When it comes to banning foreign tech companies from Chinese supply chains, Beijing has long chosen to operate in a covert or even clandestine manner. Regulators lectured executives in the back room, burdened them with excessive bureaucracy, or occasionally raided their offices. Seldom has the government directly told a company that it is no longer welcome.
But that’s exactly what Micron Technology signaled in a late night announcement on Sunday.
The Chinese government banned companies that handle critical information from buying microchips made by Boise, Idaho-based Micron. The company’s chips, which are used to store memory in all sorts of electronic devices like phones and computers, were found to have “relatively serious cybersecurity issues” by China’s Internet regulator after a review.

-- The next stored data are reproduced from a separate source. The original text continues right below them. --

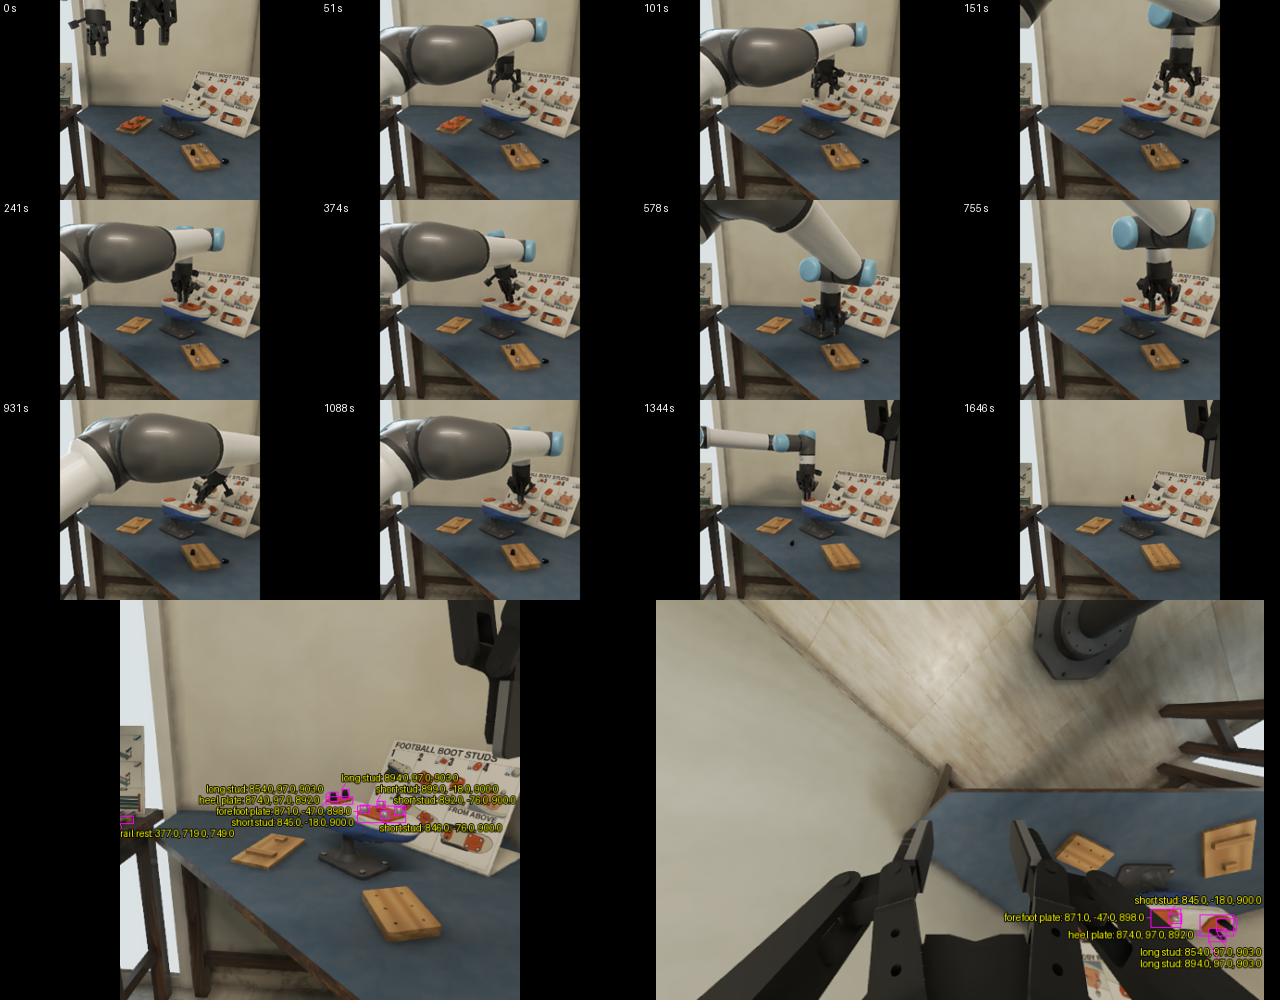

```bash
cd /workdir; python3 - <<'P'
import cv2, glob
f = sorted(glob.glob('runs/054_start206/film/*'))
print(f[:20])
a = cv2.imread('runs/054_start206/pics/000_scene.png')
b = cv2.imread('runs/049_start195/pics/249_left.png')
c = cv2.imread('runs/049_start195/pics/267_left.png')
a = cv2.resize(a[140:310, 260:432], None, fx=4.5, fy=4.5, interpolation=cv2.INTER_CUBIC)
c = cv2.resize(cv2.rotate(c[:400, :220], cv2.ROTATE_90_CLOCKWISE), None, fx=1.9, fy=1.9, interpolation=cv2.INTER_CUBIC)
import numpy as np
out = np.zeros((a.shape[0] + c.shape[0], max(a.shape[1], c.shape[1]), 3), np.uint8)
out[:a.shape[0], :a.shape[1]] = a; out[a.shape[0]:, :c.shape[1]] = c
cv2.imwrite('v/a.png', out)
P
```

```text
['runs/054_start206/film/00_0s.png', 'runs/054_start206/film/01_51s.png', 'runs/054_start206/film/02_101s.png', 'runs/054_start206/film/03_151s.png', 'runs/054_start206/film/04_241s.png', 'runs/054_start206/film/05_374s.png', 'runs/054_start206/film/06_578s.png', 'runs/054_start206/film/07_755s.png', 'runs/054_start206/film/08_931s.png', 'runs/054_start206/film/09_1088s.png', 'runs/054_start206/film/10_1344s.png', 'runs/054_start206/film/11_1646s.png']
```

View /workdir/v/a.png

Micron said it is “evaluating” the government’s findings and “assessing” what it will do next. Analysts said the company, which has been selling chips in China for years, may be barred from doing business with Chinese companies in the future.
The openness and speed with which the Chinese authorities have acted against Micron – they spent less than two months investigating – underscore how far the two sides are drifting apart on technology policy. Last year, the Biden administration took tough action to deny Chinese chipmakers access to critical tools needed to manufacture advanced chips, as well as access to the chips that power supercomputers and develop powerful artificial intelligence algorithms.
The Micron action, widely seen as retaliation for those moves, demonstrates some of China’s advantage over the United States: a swift and feared authoritarian rule that can quickly issue and enforce outright bans. It also offers a glimpse into Beijing’s new tactics.
By blocking Micron, authorities have created a spot in the industry for Chinese chipmakers to fill. The move could also create a new wedge between the United States and its allies, whose companies could make billions in sales if they step in and take over businesses that Micron could lose.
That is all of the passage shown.